Winter Begins in Earnest

Today is the winter solstice, when one of the Earth’s poles reaches its maximum tilt away from the Sun. This is the day with the northern hemisphere’s shortest period of daylight and the longest night. Perhaps I would have figured that out on my own, had I lived four or five hundred years ago. Today, though, I take it on faith. Belief. Trust in the astronomers who understand the solar system far better than I ever will.

I might not have trusted astronomy (science), had I not been taught the value of the Scientific Method. I might have placed my confidence in religious figures, instead, having been taught of the infallibility of a deity and “his” chosen “priests,” for lack of a better term. Or I might have been inculcated with the mysterious “truths” of the invisible gremlins of the forests and their handlers.

I wonder how our descendants, a thousand years hence, will mock us for our unsophisticated misunderstanding of the universe? I suppose I will not be here to find out.


I hate it when I sleep in, as I did today. Almost 6:30. Hours I could have put to good use; gone forever. That perspective on time tends to make me panic; I am losing some of the limited time available to me with each passing second. Whether I put it to good use or not, first it’s here, then it’s gone. Forever. Never to be retrieved. Never. Ever. Ever.

More than one perspective is available, of course. There’s the one that says, “I can’t get it back, so it’s pointless to miss it.” And there’s the other that says, “If I don’t put every moment to good use, I’ve lost that chance forever, and I will regret that squandered opportunity for all remaining time.” Or something like that.
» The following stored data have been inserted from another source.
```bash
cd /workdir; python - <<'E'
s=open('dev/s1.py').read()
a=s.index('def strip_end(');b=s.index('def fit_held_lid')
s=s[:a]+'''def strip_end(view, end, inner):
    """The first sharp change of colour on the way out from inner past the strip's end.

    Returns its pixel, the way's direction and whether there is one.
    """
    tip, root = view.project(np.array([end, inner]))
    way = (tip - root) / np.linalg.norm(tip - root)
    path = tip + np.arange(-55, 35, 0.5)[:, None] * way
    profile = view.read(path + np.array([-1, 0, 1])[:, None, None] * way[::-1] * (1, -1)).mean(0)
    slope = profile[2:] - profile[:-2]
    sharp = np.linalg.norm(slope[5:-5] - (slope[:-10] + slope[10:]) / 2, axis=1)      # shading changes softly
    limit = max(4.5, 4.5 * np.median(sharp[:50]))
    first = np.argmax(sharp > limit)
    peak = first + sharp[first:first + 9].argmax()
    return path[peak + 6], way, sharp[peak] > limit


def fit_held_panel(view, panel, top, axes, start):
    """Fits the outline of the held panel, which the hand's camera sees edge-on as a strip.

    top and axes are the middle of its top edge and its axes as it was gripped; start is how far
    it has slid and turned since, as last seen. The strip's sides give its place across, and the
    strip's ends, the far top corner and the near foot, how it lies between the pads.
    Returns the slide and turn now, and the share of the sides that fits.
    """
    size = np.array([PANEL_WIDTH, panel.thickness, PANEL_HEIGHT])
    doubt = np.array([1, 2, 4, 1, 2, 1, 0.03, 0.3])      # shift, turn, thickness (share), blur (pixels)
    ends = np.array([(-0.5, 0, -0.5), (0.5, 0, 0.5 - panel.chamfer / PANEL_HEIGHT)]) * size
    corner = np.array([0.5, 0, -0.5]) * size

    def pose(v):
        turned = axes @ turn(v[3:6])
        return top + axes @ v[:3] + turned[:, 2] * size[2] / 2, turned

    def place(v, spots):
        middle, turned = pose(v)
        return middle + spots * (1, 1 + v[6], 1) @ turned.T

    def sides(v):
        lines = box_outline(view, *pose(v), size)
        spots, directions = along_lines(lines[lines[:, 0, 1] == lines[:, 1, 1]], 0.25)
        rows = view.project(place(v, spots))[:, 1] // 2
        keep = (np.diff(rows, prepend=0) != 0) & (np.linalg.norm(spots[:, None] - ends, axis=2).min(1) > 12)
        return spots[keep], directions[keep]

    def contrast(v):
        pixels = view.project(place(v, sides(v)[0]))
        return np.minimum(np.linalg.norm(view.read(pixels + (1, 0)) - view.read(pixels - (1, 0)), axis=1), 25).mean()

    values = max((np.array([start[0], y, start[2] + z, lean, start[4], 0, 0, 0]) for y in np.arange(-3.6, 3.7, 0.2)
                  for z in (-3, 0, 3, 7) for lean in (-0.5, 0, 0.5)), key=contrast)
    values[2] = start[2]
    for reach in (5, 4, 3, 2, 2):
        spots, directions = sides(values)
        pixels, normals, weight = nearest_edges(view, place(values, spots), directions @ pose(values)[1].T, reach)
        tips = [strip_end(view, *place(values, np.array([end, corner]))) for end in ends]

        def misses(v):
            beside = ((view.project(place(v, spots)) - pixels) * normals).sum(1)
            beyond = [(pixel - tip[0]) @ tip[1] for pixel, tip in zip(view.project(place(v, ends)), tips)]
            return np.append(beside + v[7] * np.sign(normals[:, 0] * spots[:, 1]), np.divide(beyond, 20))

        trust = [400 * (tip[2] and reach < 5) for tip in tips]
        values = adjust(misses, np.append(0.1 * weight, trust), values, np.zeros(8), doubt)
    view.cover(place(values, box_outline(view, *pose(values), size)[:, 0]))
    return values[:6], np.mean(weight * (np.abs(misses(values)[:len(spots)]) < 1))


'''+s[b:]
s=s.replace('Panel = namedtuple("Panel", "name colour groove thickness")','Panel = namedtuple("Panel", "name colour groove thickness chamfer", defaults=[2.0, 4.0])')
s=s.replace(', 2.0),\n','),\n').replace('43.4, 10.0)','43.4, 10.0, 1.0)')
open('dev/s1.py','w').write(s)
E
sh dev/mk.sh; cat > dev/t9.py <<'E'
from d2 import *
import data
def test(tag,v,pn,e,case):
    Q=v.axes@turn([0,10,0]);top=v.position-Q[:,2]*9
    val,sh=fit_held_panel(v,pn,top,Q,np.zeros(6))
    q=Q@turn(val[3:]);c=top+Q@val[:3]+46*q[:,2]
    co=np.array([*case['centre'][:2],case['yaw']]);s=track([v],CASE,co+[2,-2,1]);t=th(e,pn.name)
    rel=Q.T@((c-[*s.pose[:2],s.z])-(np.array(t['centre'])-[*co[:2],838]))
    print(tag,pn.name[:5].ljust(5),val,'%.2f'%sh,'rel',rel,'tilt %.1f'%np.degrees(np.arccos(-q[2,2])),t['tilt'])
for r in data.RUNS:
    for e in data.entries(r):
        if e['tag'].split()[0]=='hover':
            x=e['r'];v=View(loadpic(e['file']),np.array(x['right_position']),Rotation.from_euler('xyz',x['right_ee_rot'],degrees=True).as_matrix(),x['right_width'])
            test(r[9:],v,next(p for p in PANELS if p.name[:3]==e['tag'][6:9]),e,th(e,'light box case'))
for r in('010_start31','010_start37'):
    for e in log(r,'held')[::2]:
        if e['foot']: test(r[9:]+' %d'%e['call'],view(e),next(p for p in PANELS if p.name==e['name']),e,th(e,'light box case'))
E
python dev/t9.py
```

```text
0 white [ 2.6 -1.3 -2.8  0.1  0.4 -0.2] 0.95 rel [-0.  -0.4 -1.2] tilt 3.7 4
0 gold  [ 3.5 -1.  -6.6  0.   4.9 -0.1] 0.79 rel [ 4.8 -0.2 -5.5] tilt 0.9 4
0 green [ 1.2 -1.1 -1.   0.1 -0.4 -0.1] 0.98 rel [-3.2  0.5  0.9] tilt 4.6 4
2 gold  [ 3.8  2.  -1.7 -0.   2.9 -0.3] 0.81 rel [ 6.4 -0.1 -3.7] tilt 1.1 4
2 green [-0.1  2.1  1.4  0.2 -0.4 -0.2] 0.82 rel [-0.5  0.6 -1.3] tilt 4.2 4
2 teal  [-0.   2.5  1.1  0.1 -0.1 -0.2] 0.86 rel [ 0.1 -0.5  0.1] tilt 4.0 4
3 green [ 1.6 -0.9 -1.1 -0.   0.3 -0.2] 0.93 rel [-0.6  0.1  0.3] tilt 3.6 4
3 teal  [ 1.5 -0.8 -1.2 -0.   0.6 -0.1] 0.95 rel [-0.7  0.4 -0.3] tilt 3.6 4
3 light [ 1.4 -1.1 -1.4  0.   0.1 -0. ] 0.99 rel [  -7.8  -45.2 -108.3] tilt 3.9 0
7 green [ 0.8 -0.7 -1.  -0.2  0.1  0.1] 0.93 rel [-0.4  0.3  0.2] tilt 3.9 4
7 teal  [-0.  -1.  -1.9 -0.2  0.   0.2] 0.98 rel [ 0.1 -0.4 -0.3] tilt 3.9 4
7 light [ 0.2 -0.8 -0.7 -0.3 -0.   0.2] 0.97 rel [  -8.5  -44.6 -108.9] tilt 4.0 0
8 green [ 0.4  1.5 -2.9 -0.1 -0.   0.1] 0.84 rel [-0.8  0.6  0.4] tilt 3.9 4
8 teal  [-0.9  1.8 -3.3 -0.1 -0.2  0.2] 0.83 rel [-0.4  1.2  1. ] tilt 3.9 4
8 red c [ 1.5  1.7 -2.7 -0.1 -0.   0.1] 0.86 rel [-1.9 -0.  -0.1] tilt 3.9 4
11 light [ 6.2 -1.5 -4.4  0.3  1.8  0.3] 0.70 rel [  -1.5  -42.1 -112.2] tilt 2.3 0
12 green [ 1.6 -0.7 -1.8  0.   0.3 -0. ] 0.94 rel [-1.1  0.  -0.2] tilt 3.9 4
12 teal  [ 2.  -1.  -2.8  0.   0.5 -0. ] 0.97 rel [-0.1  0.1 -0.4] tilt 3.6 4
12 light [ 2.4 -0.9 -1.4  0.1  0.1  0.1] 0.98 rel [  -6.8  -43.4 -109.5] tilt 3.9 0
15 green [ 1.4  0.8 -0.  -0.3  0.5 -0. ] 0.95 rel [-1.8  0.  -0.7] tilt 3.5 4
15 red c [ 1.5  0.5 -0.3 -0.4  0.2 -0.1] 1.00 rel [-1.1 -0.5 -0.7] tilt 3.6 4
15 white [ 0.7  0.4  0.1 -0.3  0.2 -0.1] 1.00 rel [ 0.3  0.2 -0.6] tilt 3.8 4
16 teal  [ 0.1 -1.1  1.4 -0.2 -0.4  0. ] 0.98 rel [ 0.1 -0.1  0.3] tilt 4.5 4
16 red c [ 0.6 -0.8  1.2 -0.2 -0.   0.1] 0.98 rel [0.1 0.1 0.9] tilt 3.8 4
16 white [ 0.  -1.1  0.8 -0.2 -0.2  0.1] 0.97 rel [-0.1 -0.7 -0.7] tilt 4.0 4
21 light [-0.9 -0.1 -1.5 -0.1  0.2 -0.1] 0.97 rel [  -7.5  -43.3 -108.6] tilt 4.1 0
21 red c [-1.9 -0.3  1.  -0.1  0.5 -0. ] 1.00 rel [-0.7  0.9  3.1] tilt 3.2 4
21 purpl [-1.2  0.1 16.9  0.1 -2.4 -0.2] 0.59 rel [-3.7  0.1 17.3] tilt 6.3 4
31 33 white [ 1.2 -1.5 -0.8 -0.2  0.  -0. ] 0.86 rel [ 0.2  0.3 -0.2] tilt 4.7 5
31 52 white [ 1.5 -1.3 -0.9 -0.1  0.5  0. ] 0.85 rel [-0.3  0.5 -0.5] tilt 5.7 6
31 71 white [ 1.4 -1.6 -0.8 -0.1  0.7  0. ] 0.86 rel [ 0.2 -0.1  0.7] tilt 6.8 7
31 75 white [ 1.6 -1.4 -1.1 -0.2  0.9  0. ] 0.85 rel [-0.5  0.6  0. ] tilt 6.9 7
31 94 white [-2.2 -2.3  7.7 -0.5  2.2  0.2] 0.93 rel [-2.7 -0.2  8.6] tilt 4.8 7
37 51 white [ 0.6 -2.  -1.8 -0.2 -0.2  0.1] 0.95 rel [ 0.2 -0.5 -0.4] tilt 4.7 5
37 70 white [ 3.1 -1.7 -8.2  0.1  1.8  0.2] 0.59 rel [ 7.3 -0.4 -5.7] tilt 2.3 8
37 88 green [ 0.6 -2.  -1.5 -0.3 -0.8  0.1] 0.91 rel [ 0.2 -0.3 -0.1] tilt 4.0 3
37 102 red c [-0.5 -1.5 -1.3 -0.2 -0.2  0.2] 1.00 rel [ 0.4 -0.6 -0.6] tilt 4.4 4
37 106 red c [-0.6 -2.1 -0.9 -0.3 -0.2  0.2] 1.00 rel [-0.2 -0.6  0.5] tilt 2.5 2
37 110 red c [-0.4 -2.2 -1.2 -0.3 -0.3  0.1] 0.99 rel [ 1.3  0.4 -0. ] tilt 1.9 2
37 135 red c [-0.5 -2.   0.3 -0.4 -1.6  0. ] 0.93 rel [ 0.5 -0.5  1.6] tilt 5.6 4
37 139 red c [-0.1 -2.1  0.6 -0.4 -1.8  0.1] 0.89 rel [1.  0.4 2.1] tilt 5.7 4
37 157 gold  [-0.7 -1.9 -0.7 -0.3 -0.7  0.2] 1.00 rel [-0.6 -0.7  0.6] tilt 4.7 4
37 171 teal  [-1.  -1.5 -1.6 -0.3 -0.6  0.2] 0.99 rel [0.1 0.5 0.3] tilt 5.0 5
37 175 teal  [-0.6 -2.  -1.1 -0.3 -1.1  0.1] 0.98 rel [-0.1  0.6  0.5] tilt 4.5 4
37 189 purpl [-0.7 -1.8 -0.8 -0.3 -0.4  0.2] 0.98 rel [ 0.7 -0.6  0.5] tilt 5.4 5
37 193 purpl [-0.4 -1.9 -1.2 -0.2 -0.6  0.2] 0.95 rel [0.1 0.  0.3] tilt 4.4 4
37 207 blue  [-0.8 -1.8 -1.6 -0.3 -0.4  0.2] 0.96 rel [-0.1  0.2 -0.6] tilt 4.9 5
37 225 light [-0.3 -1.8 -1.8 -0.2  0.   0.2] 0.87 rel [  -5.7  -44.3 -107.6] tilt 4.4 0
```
It occurs to me that I have wasted more than a few moments by writing about them as if they mattered.


When I am surrounded for more than a day or two at a time by people (that is, more than one person) I do not know well, I begin feeling on edge. When the time extends beyond three or four days, my anxiety transforms into displeasure. After a little more time has passed, displeasure might turn into overt surliness. Eventually, anger could replace the surliness. With enough time, I suppose, anger might morph into rage. Fortunately, I think I’ve maxed out at anxiety. My innate introversion seems to be getting more pronounced, in some senses, in my advancing years. I value privacy far more today than I did fifty years ago. I wonder, am I alone in my personality becoming more hardened into its original core as I age?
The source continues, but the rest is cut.